14. Other information
The information set out in the Half-yearly Financial Report does not constitute the Group's statutory accounts within the terms of section 434 of the Companies Act 2006 for the periods ended 31 December 2013 and 31 December 2012 and is unaudited. The financial information for the year ended 30 June 2013 does not constitute statutory accounts within the terms of section 434 of the Companies Act 2006 and is derived from the statutory accounts for the financial year, which have been delivered to the Registrar of Companies. The Auditor's report on those accounts was unqualified and did not contain statements under s498 (2) or (3) of the Companies Act 2006.
15. Publication
This Half-yearly Financial Report is being sent to shareholders and copies will be made available to the public at the registered office of the Company, Companies House, the National Storage Mechanism and also electronically at http://www.albion-ventures.co.uk/ourfunds/CRWN.htm .
Shareholder returns for CP1 VCT PLC (previously Murray VCT PLC) and CP2 VCT PLC (previously Murray VCT 2 PLC) (unaudited)
Proforma (i) Murray VCT PLC | Proforma (i) Murray VCT 2 PLC | |
(pence per share) | (pence per share) | |
Shareholder return from launch to April 2005 (date that Albion Ventures was appointed investment manager): | ||
Total dividends paid to 6 April 2005 (ii) | 30.36 | 30.91 |
Decrease in net asset value | (69.90) | (64.50) |
Total shareholder return to 6 April 2005 | (39.54) | (33.59) |
Shareholder return from April 2005 to 31 December 2013: | ||
Total dividends paid | 14.90 | 17.63 |
Decrease in net asset value | (7.22) | (8.14) |
Total shareholder return from April 2005 to 31 December 2013 | 7.68 | 9.49 |
Shareholder value since launch: | ||
Total dividends paid to 31 December 2013 (ii) | 45.26 | 48.54 |
Net asset value as at 31 December 2013 | 22.88 | 27.36 |
Total shareholder value as at 31 December 2013 | 68.14 | 75.90 |
Current dividend objective: | ||
Pence per share (per annum) | 1.78 | 2.13 |
Percentage yield on net asset value as at 31 December 2013 | 7.8% | 7.8% |
Notes
The proforma shareholder returns presented above are based on the dividends paid to shareholders before the merger and the pro-rata net asset value per share and pro-rata dividends per share paid to 31 December 2013 since the merger.

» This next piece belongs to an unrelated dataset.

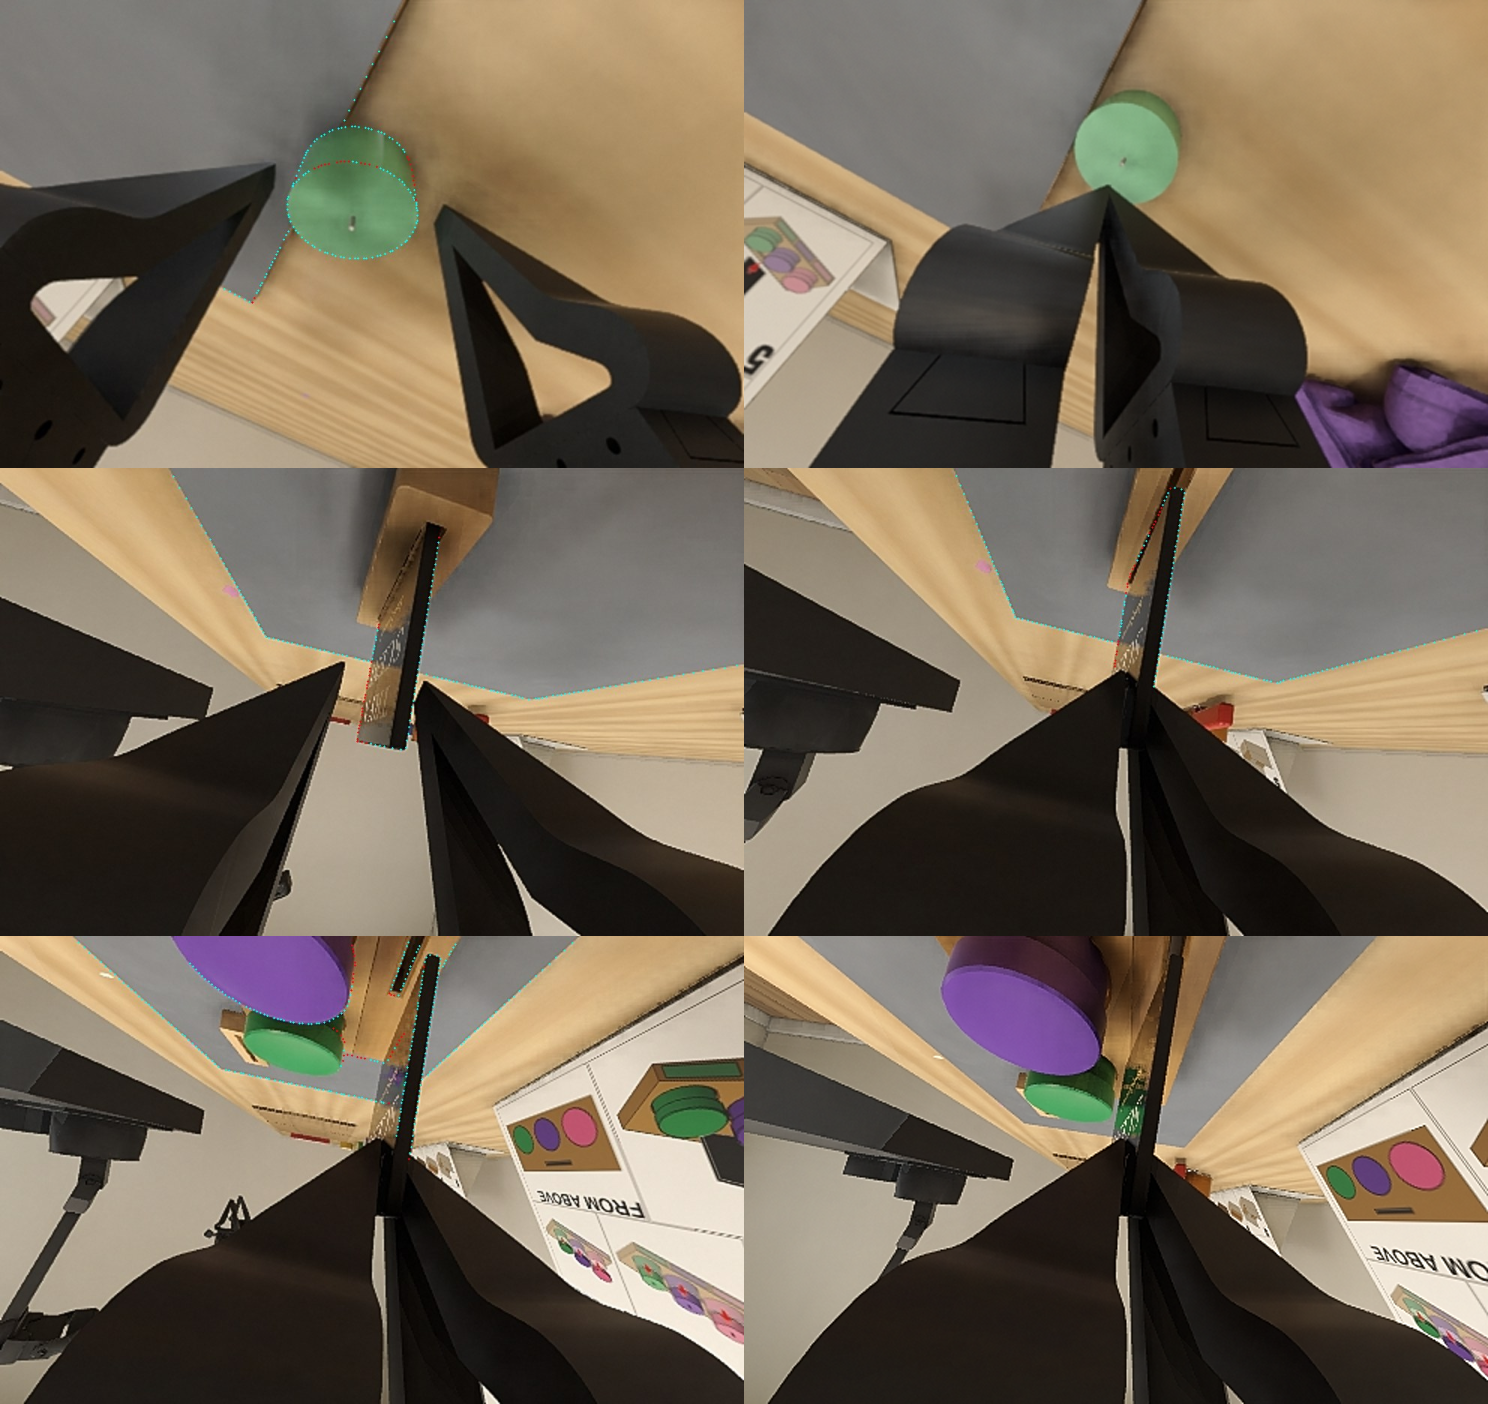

This pro-forma is based upon the proportion of shares received by Murray VCT PLC (now renamed CP1 VCT PLC) and Murray VCT 2 PLC (now renamed CP2 VCT PLC) shareholders at the time of the merger with Crown Place VCT PLC on 13 January 2006.
Prior to 6 April 1999, venture capital trusts were able to add 20% to dividends and figures for the period up until 6 April 1999 are included at the gross equivalent rate actually paid to shareholders.